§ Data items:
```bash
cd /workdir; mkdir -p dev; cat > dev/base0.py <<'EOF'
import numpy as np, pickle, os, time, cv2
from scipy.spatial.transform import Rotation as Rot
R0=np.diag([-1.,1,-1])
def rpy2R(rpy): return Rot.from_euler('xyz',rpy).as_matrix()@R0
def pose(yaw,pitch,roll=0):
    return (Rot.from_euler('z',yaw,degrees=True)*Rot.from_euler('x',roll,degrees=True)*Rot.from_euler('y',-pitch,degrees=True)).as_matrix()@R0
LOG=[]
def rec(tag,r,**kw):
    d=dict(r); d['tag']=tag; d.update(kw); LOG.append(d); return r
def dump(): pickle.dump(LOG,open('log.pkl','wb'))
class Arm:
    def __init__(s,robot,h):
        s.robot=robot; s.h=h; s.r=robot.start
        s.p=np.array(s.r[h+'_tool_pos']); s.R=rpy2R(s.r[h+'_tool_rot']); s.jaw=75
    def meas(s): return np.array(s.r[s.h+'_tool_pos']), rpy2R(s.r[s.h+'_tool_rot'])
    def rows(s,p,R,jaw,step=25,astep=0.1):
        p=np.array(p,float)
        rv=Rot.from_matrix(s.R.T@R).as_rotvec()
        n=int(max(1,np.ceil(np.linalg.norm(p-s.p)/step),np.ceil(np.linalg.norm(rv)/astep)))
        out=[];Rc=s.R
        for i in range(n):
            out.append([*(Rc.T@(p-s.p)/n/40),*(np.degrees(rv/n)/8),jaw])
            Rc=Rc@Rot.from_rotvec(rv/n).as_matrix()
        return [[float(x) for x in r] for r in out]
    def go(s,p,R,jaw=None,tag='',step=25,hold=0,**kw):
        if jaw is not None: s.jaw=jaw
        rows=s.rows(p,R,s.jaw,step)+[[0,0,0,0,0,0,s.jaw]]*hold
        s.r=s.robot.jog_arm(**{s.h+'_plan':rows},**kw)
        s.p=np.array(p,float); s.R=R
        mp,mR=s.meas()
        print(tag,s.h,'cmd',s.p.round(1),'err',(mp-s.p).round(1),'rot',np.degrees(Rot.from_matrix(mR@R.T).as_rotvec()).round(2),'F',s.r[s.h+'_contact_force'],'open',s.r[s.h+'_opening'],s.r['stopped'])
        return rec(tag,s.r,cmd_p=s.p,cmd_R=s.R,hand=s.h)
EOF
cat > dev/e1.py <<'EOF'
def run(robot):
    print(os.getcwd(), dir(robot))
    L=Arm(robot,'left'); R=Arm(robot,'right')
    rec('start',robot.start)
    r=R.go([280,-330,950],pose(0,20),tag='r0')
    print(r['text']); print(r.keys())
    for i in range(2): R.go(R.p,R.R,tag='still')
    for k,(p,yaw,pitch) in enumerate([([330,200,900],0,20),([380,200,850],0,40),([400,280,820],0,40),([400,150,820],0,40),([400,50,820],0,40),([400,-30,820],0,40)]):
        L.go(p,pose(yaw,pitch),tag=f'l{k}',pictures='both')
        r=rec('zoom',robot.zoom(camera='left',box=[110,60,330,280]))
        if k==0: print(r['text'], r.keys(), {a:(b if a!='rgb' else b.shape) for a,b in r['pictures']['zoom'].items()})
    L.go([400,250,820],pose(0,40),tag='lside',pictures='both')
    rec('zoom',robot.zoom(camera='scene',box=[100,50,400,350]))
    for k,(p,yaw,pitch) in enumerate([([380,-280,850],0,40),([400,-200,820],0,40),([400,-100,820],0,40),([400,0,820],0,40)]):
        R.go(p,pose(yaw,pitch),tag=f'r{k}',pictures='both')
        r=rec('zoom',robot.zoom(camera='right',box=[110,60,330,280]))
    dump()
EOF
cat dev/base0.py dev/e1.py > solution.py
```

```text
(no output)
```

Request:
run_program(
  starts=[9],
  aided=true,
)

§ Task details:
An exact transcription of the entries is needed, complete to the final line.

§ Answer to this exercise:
```bash
cd /workdir; mkdir -p dev; cat > dev/base0.py <<'EOF'
import numpy as np, pickle, os, time, cv2
from scipy.spatial.transform import Rotation as Rot
R0=np.diag([-1.,1,-1])
def rpy2R(rpy): return Rot.from_euler('xyz',rpy).as_matrix()@R0
def pose(yaw,pitch,roll=0):
    return (Rot.from_euler('z',yaw,degrees=True)*Rot.from_euler('x',roll,degrees=True)*Rot.from_euler('y',-pitch,degrees=True)).as_matrix()@R0
LOG=[]
def rec(tag,r,**kw):
    d=dict(r); d['tag']=tag; d.update(kw); LOG.append(d); return r
def dump(): pickle.dump(LOG,open('log.pkl','wb'))
class Arm:
    def __init__(s,robot,h):
        s.robot=robot; s.h=h; s.r=robot.start
        s.p=np.array(s.r[h+'_tool_pos']); s.R=rpy2R(s.r[h+'_tool_rot']); s.jaw=75
    def meas(s): return np.array(s.r[s.h+'_tool_pos']), rpy2R(s.r[s.h+'_tool_rot'])
    def rows(s,p,R,jaw,step=25,astep=0.1):
        p=np.array(p,float)
        rv=Rot.from_matrix(s.R.T@R).as_rotvec()
        n=int(max(1,np.ceil(np.linalg.norm(p-s.p)/step),np.ceil(np.linalg.norm(rv)/astep)))
        out=[];Rc=s.R
        for i in range(n):
            out.append([*(Rc.T@(p-s.p)/n/40),*(np.degrees(rv/n)/8),jaw])
            Rc=Rc@Rot.from_rotvec(rv/n).as_matrix()
        return [[float(x) for x in r] for r in out]
    def go(s,p,R,jaw=None,tag='',step=25,hold=0,**kw):
        if jaw is not None: s.jaw=jaw
        rows=s.rows(p,R,s.jaw,step)+[[0,0,0,0,0,0,s.jaw]]*hold
        s.r=s.robot.jog_arm(**{s.h+'_plan':rows},**kw)
        s.p=np.array(p,float); s.R=R
        mp,mR=s.meas()
        print(tag,s.h,'cmd',s.p.round(1),'err',(mp-s.p).round(1),'rot',np.degrees(Rot.from_matrix(mR@R.T).as_rotvec()).round(2),'F',s.r[s.h+'_contact_force'],'open',s.r[s.h+'_opening'],s.r['stopped'])
        return rec(tag,s.r,cmd_p=s.p,cmd_R=s.R,hand=s.h)
EOF
cat > dev/e1.py <<'EOF'
def run(robot):
    print(os.getcwd(), dir(robot))
    L=Arm(robot,'left'); R=Arm(robot,'right')
    rec('start',robot.start)
    r=R.go([280,-330,950],pose(0,20),tag='r0')
    print(r['text']); print(r.keys())
    for i in range(2): R.go(R.p,R.R,tag='still')
    for k,(p,yaw,pitch) in enumerate([([330,200,900],0,20),([380,200,850],0,40),([400,280,820],0,40),([400,150,820],0,40),([400,50,820],0,40),([400,-30,820],0,40)]):
        L.go(p,pose(yaw,pitch),tag=f'l{k}',pictures='both')
        r=rec('zoom',robot.zoom(camera='left',box=[110,60,330,280]))
        if k==0: print(r['text'], r.keys(), {a:(b if a!='rgb' else b.shape) for a,b in r['pictures']['zoom'].items()})
    L.go([400,250,820],pose(0,40),tag='lside',pictures='both')
    rec('zoom',robot.zoom(camera='scene',box=[100,50,400,350]))
    for k,(p,yaw,pitch) in enumerate([([380,-280,850],0,40),([400,-200,820],0,40),([400,-100,820],0,40),([400,0,820],0,40)]):
        R.go(p,pose(yaw,pitch),tag=f'r{k}',pictures='both')
        r=rec('zoom',robot.zoom(camera='right',box=[110,60,330,280]))
    dump()
EOF
cat dev/base0.py dev/e1.py > solution.py
```

```text
(no output)
```

Request:
run_program(
  starts=[9],
  aided=true,
)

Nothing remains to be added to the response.